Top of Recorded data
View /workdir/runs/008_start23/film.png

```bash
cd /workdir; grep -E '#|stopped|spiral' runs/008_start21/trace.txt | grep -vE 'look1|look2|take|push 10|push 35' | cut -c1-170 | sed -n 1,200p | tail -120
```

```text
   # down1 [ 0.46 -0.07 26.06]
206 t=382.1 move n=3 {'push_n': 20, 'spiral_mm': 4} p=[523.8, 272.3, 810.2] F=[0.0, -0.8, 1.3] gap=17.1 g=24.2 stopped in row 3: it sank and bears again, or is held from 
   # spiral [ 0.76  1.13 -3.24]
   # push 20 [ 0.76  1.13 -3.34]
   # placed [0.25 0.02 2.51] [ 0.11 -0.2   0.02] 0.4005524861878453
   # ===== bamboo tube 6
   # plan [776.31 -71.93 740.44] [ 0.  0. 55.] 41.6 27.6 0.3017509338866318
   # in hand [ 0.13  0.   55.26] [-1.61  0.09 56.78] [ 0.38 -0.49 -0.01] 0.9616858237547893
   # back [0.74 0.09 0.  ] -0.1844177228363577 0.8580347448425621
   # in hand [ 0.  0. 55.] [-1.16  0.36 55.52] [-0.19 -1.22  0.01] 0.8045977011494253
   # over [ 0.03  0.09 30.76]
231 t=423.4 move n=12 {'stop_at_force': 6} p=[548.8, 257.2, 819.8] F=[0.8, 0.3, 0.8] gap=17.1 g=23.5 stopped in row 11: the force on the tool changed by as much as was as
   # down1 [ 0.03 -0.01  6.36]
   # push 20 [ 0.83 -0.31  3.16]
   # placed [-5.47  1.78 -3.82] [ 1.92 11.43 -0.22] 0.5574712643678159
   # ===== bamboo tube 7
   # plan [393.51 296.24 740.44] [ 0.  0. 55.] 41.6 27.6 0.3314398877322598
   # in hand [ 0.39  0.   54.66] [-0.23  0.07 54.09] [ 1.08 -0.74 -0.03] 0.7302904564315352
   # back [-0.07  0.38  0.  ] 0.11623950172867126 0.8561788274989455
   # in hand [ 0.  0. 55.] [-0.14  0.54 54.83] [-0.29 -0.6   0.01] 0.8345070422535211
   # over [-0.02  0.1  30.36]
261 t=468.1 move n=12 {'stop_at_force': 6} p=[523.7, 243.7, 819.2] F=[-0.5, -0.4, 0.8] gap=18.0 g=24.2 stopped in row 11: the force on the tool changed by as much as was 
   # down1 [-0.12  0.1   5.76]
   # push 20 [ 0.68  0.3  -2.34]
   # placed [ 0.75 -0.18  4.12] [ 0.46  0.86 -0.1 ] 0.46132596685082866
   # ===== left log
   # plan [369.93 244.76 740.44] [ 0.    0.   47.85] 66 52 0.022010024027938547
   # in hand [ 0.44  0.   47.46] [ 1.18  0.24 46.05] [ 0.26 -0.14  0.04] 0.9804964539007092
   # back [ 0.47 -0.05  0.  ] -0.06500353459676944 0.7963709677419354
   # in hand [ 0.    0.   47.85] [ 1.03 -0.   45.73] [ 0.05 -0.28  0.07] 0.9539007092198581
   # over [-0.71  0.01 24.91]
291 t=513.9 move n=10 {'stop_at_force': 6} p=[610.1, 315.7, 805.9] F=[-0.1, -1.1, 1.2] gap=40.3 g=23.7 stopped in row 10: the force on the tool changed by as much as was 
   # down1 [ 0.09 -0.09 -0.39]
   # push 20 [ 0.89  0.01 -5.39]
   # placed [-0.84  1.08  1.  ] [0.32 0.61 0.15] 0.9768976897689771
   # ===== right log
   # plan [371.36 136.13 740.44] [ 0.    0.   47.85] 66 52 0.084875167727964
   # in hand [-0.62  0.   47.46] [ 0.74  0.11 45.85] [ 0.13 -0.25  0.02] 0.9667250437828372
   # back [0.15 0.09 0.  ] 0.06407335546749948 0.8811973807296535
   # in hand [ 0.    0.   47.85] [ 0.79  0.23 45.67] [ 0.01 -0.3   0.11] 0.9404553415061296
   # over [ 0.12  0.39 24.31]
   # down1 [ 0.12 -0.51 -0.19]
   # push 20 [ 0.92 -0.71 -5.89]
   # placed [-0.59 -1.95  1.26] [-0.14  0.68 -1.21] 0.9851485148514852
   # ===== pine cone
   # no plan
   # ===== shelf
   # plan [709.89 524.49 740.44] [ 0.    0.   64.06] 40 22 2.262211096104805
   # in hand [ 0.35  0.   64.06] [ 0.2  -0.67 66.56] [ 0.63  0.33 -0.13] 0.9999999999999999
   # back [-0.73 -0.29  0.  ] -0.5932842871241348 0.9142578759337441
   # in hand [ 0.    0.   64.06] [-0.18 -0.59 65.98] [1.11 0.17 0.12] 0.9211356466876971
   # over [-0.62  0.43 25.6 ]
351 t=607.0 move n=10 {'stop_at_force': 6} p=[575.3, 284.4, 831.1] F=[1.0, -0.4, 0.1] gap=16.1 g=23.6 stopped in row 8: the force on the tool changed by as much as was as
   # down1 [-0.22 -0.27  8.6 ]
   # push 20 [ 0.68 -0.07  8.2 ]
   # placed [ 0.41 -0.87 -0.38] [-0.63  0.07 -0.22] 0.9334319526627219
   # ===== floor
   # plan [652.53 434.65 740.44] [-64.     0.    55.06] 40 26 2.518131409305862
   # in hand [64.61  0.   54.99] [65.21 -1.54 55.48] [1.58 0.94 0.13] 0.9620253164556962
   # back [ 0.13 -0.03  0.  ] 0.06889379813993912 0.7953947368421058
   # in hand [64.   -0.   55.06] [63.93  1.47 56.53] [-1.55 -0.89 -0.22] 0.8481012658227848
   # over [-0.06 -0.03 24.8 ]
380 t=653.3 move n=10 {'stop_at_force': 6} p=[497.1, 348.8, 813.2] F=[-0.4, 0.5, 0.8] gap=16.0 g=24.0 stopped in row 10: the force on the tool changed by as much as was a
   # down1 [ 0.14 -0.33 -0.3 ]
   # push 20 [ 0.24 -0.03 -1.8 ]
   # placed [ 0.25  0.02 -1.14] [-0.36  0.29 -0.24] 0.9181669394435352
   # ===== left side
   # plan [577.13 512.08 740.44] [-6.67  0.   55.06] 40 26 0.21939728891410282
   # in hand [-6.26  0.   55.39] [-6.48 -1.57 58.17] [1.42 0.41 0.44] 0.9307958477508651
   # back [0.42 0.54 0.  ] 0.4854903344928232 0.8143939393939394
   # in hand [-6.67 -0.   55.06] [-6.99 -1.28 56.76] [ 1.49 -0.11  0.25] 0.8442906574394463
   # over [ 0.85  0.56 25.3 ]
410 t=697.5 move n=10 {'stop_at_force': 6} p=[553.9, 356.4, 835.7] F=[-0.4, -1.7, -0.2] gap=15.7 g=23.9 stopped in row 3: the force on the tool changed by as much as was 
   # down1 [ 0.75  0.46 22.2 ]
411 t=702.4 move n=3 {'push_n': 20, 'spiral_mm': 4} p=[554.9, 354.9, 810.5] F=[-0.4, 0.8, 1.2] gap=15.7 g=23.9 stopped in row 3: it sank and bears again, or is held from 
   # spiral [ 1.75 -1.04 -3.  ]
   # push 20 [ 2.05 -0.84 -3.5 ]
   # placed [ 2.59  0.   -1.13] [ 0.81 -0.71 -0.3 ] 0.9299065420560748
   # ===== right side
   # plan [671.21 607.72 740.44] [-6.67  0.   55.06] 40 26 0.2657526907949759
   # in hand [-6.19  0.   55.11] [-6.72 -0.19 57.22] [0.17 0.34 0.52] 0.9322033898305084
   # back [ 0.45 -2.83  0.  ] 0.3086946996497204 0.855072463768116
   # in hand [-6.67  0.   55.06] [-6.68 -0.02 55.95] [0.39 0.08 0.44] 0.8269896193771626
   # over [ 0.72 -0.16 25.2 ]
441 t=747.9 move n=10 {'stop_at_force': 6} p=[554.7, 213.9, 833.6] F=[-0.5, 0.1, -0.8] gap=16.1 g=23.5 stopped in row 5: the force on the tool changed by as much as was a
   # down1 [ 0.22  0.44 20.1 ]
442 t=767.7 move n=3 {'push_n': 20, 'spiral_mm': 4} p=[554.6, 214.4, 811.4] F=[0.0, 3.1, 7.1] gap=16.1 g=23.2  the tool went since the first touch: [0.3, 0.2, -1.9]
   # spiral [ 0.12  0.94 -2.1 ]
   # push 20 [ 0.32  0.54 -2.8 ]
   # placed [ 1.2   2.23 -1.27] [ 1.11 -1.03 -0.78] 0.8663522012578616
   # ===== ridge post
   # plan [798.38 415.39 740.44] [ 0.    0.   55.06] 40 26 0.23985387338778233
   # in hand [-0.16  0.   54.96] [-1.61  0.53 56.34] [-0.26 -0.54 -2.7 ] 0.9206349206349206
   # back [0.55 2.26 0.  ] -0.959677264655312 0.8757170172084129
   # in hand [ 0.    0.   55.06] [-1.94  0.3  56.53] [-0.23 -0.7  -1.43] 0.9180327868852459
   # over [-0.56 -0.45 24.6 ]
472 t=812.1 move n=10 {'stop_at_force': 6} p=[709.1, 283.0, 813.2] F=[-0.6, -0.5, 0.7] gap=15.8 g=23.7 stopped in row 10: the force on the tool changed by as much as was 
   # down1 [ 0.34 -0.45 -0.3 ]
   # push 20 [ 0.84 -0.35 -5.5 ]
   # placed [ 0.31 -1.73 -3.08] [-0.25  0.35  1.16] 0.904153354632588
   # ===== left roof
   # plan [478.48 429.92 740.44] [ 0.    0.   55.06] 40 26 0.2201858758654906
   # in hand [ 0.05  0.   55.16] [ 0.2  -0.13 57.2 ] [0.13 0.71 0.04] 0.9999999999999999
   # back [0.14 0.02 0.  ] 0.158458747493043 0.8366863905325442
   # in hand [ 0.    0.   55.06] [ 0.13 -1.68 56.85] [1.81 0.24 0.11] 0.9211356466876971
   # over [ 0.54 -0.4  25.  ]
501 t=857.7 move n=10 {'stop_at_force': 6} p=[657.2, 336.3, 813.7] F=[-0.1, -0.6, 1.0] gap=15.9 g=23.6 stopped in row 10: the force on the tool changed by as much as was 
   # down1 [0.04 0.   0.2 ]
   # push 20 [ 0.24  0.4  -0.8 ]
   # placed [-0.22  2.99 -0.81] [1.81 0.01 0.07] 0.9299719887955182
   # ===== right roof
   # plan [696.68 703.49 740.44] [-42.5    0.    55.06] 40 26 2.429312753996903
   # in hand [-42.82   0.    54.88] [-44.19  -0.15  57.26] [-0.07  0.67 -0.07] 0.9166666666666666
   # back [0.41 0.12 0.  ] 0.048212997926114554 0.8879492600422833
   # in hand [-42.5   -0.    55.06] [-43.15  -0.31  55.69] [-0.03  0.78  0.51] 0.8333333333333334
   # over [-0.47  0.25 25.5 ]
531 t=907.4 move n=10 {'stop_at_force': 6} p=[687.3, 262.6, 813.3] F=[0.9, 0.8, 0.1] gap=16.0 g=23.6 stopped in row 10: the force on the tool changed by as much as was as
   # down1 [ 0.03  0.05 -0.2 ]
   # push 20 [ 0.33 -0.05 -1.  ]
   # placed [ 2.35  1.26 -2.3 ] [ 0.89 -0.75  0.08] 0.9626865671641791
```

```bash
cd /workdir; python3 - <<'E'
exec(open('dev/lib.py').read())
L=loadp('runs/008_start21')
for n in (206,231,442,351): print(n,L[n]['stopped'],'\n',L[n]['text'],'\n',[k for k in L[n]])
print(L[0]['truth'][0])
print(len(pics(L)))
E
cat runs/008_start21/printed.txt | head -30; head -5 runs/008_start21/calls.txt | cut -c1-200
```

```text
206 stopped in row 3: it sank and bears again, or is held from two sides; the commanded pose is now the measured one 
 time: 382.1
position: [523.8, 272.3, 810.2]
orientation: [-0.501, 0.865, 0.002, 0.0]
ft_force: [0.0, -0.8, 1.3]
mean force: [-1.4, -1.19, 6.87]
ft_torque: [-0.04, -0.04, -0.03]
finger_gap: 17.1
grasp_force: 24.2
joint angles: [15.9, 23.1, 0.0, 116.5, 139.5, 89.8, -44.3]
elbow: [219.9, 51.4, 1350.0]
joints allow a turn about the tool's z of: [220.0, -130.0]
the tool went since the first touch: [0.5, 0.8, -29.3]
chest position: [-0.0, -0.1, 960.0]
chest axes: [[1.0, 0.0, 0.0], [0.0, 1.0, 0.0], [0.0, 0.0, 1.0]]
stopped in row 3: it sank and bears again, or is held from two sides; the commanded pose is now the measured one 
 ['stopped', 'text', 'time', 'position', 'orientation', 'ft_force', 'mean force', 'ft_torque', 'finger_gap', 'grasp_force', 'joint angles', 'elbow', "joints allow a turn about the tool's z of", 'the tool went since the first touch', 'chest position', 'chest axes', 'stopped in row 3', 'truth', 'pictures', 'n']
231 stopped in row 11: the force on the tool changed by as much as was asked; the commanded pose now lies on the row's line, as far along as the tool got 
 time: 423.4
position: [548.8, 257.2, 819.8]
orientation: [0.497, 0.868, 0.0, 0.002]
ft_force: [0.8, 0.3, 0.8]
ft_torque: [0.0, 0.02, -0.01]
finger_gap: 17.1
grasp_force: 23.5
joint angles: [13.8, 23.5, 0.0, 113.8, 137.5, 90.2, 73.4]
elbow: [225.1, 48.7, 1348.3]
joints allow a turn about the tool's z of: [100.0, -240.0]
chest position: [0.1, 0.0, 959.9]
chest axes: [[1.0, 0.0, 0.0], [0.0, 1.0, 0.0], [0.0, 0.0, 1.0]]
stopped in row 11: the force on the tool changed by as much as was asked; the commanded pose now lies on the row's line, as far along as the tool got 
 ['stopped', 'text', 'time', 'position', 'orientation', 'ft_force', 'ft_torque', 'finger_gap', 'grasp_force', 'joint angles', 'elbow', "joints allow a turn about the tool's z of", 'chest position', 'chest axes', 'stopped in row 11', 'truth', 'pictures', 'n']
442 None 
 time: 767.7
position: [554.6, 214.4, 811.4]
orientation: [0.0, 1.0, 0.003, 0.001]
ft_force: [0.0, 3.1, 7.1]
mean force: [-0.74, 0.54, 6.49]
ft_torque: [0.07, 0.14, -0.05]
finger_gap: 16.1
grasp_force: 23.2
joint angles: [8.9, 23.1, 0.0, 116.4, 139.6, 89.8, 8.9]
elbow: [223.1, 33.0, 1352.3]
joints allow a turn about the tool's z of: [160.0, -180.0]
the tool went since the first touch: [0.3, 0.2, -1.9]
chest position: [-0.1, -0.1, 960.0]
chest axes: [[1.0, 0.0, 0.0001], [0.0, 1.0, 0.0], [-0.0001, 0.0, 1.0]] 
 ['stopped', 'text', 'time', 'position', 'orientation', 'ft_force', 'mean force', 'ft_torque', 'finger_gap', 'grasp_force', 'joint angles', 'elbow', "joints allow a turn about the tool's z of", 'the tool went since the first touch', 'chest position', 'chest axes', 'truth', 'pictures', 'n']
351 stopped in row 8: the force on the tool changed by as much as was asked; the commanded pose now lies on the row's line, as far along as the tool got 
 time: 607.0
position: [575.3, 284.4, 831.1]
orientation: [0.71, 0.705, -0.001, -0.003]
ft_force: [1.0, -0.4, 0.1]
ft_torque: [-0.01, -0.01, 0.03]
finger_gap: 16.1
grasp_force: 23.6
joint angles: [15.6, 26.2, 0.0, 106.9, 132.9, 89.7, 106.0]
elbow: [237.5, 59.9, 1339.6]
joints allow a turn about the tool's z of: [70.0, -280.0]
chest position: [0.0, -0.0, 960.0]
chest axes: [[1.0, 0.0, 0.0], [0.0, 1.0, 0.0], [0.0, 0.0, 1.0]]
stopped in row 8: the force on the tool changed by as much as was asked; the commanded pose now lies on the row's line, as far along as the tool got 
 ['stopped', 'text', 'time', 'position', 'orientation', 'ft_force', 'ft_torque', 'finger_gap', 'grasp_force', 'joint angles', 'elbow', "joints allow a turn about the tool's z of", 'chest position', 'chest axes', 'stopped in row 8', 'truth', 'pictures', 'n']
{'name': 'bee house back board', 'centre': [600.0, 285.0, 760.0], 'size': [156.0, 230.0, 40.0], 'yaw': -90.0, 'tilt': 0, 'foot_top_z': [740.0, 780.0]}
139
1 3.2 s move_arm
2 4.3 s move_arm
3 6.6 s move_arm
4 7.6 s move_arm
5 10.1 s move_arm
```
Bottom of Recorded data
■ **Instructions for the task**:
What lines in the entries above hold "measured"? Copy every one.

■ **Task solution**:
206 stopped in row 3: it sank and bears again, or is held from two sides; the commanded pose is now the measured one 
stopped in row 3: it sank and bears again, or is held from two sides; the commanded pose is now the measured one 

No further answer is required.